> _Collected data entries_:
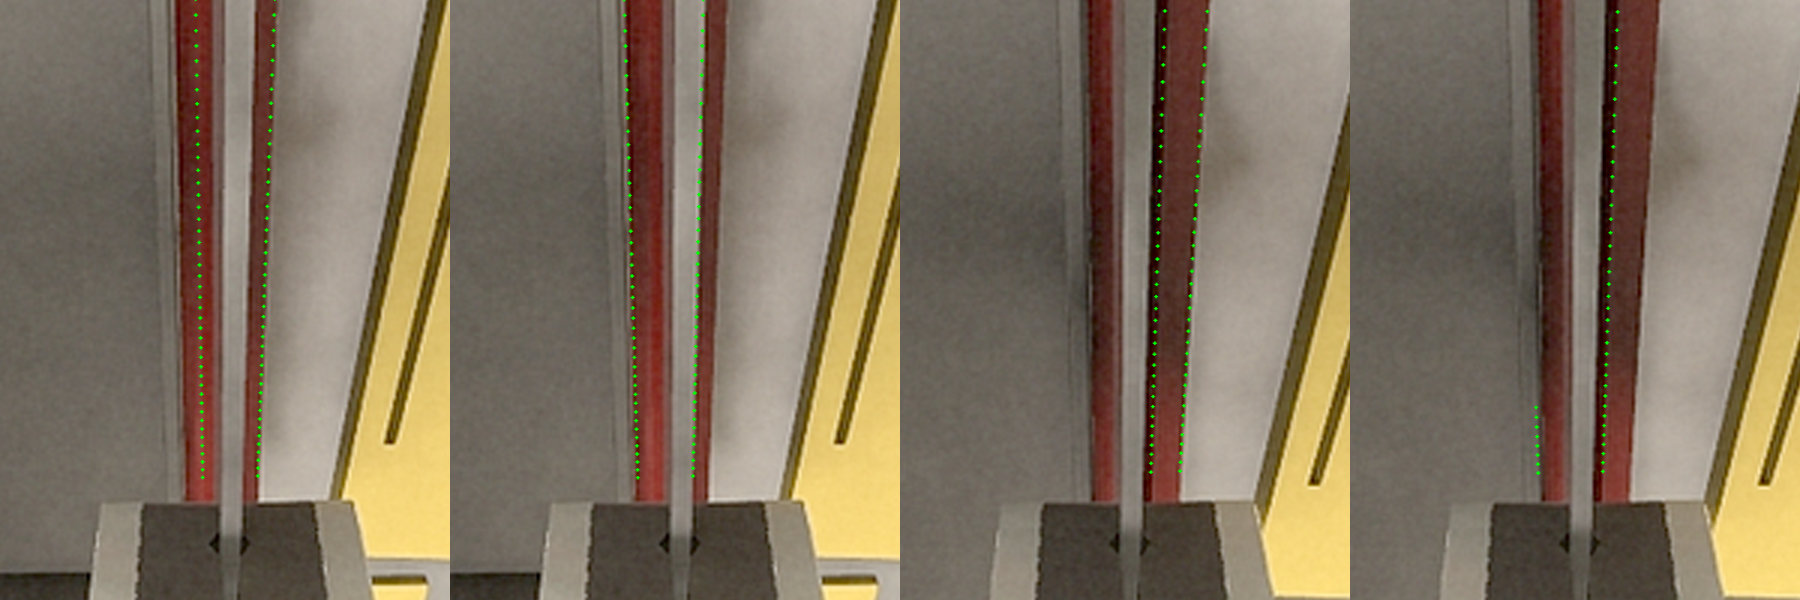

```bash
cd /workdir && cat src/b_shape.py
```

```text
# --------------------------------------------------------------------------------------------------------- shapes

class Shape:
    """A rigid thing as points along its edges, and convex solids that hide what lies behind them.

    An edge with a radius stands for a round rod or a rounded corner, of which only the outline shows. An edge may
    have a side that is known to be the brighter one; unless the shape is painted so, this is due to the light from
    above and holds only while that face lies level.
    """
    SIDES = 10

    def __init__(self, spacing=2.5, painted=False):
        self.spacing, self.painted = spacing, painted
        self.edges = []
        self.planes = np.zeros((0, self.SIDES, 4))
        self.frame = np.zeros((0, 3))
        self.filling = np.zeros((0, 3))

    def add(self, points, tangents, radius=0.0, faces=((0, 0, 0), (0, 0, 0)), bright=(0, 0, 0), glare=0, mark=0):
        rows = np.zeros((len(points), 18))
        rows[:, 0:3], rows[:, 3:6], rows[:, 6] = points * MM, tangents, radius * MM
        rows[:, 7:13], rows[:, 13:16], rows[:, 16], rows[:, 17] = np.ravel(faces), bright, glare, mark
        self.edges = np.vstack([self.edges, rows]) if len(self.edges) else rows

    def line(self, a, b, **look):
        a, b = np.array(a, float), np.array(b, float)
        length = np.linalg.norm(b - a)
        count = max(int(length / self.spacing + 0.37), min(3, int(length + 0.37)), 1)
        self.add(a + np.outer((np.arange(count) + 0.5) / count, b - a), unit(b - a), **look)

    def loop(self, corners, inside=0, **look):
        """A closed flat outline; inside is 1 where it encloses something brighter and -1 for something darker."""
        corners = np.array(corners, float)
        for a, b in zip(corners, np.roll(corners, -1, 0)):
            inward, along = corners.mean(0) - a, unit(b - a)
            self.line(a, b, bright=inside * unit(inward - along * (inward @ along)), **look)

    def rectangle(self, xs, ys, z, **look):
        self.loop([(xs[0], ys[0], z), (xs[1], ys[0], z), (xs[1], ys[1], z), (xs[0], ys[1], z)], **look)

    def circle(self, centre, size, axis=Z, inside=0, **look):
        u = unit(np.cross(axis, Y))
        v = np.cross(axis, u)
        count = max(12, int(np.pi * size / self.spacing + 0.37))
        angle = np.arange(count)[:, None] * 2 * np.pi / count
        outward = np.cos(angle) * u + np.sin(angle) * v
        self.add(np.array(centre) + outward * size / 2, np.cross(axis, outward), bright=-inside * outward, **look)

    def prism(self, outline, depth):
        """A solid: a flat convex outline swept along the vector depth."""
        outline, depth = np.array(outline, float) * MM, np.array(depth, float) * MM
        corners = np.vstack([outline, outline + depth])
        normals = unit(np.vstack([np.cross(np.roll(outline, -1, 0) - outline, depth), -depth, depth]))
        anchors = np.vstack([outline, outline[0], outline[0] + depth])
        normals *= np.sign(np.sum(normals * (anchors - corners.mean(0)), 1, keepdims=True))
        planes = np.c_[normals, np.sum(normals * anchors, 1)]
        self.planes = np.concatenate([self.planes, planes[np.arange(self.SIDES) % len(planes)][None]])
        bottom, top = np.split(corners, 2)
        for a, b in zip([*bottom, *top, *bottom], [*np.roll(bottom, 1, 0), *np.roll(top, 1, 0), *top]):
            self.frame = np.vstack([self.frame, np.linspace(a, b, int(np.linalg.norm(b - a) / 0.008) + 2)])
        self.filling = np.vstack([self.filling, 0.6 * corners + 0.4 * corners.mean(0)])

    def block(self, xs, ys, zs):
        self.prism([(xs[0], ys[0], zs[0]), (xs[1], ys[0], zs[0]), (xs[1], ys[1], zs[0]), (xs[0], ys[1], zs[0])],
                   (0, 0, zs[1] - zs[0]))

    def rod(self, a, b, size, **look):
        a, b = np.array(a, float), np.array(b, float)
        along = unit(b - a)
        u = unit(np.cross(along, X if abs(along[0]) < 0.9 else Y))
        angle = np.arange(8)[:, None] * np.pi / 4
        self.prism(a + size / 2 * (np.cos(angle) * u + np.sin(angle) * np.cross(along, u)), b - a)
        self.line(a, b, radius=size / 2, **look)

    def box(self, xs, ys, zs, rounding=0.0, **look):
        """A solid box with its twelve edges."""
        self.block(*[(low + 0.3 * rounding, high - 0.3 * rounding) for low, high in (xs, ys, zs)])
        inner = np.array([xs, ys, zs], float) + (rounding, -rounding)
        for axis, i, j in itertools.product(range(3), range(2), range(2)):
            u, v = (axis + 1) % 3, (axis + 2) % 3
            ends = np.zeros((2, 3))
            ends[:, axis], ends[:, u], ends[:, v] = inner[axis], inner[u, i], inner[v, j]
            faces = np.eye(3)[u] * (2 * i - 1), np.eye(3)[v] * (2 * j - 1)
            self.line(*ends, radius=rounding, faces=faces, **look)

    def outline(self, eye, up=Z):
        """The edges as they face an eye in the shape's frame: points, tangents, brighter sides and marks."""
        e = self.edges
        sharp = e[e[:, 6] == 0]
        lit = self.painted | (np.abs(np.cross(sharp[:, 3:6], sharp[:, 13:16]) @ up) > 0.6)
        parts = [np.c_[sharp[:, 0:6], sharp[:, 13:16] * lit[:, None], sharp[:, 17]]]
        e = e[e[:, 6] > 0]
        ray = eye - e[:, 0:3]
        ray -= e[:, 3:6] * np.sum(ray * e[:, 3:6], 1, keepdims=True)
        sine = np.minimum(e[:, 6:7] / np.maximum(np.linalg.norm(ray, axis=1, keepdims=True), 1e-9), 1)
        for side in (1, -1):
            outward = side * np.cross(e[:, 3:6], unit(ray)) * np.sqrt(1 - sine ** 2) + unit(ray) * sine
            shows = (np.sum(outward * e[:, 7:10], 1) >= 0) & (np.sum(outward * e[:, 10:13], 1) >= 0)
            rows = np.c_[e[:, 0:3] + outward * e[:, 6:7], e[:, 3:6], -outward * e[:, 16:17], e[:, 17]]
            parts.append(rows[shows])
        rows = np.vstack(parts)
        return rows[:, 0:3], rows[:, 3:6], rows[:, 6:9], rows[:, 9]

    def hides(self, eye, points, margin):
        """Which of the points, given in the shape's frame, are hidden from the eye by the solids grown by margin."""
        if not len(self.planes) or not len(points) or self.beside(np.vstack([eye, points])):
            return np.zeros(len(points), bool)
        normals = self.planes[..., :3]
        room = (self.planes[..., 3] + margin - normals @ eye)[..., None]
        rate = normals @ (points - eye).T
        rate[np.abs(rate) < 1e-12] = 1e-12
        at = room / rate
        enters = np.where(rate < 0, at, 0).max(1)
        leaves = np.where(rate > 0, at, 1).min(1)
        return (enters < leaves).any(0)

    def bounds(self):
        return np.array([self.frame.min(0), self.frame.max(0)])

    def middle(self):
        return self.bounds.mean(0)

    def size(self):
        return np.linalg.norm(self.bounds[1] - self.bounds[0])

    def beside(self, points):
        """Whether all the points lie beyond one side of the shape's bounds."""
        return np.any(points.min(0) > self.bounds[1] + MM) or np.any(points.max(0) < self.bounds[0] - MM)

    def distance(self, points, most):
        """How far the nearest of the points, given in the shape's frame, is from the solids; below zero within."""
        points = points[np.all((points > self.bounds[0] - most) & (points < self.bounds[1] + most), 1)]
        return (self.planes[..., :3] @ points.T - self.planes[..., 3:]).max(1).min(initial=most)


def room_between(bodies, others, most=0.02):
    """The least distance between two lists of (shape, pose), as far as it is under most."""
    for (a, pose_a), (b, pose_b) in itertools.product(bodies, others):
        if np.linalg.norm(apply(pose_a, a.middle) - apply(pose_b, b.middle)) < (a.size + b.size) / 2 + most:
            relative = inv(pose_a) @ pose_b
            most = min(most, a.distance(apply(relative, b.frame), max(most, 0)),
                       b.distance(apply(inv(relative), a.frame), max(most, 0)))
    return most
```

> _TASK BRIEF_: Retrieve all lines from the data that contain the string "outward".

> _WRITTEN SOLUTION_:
        outward = np.cos(angle) * u + np.sin(angle) * v
        self.add(np.array(centre) + outward * size / 2, np.cross(axis, outward), bright=-inside * outward, **look)
            outward = side * np.cross(e[:, 3:6], unit(ray)) * np.sqrt(1 - sine ** 2) + unit(ray) * sine
            shows = (np.sum(outward * e[:, 7:10], 1) >= 0) & (np.sum(outward * e[:, 10:13], 1) >= 0)
            rows = np.c_[e[:, 0:3] + outward * e[:, 6:7], e[:, 3:6], -outward * e[:, 16:17], e[:, 17]]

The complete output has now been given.